Nervous system reactions: headache, drowsiness, fatigue, ataxia, dizziness, inability to concentrate, mental confusion, visual disturbances, muscular weakness, pain in extremities, and generalized numbness
Gastrointestinal disturbances: in some patients heartburn, epigastric distress, anorexia, nausea, vomiting, gas, cramps, and diarrhea
Hepatic reactions: transient abnormalities in liver function tests (e.g., elevations in serum bilirubin, BSP, alkaline phosphatase, serum transaminases) have been observed. Rarely, hepatitis or a shocklike syndrome with hepatic involvement and abnormal liver function tests.

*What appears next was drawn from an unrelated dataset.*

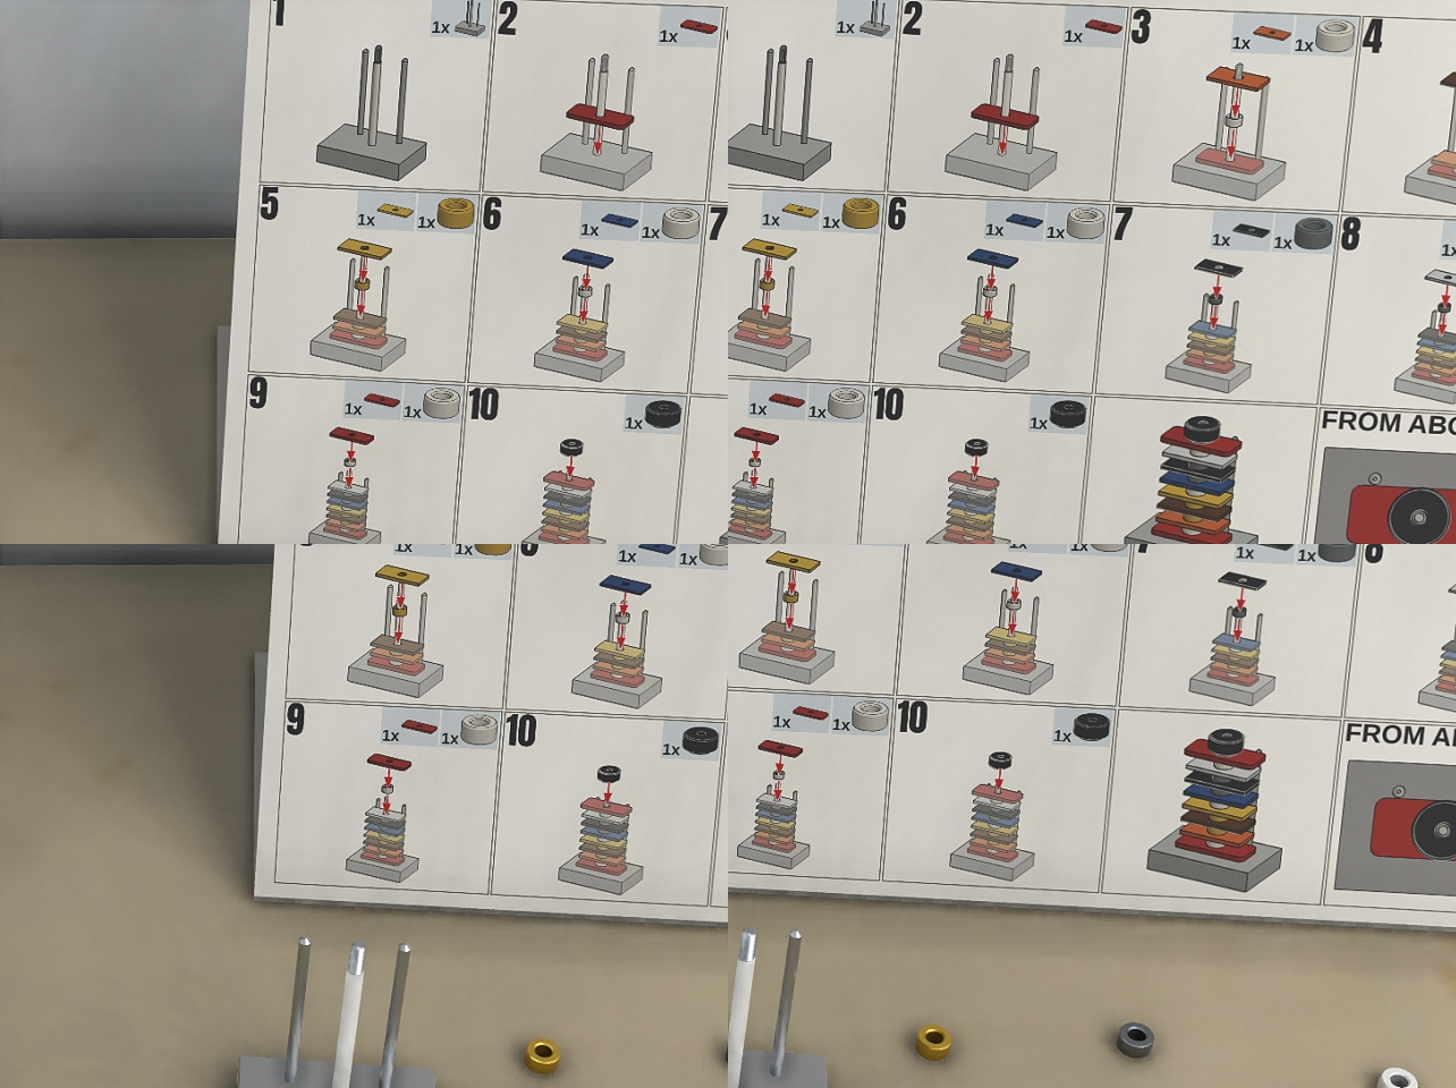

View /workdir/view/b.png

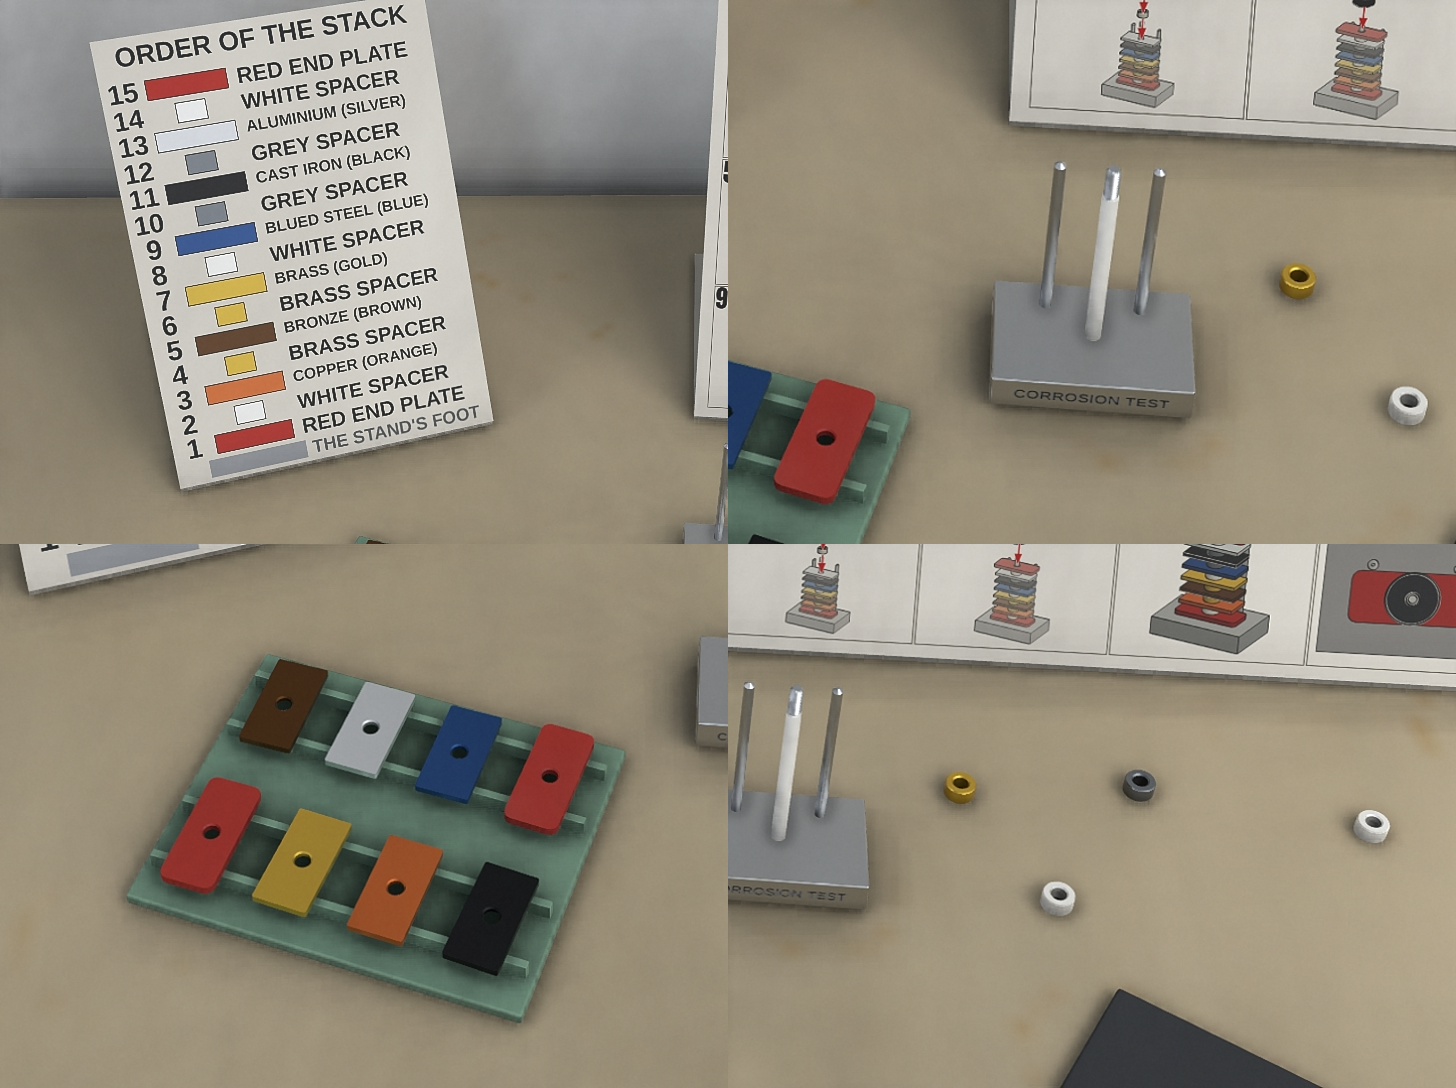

Renal reactions: elevations in BUN and serum uric acid have been reported. Rarely, hemolysis, hemoglobinuria, hematuria, interstitial nephritis, renal insufficiency, and acute renal failure have been noted. These are generally considered to be hypersensitivity reactions. They usually occur during intermittent therapy or when treatment is resumed following intentional or accidental interruption of a daily dosage regimen, and are reversible when rifampin is discontinued and appropriate therapy instituted.
Hematologic reactions: thrombocytopenia, leukopenia, hemolytic anemia, eosinophilia, and decreased hemoglobin have been observed. Thrombocytopenia has occurred when rifampin and ethambutol were administered concomitantly according to an intermittent dose schedule twice weekly and in high doses. Agranulocytosis has been reported very rarely.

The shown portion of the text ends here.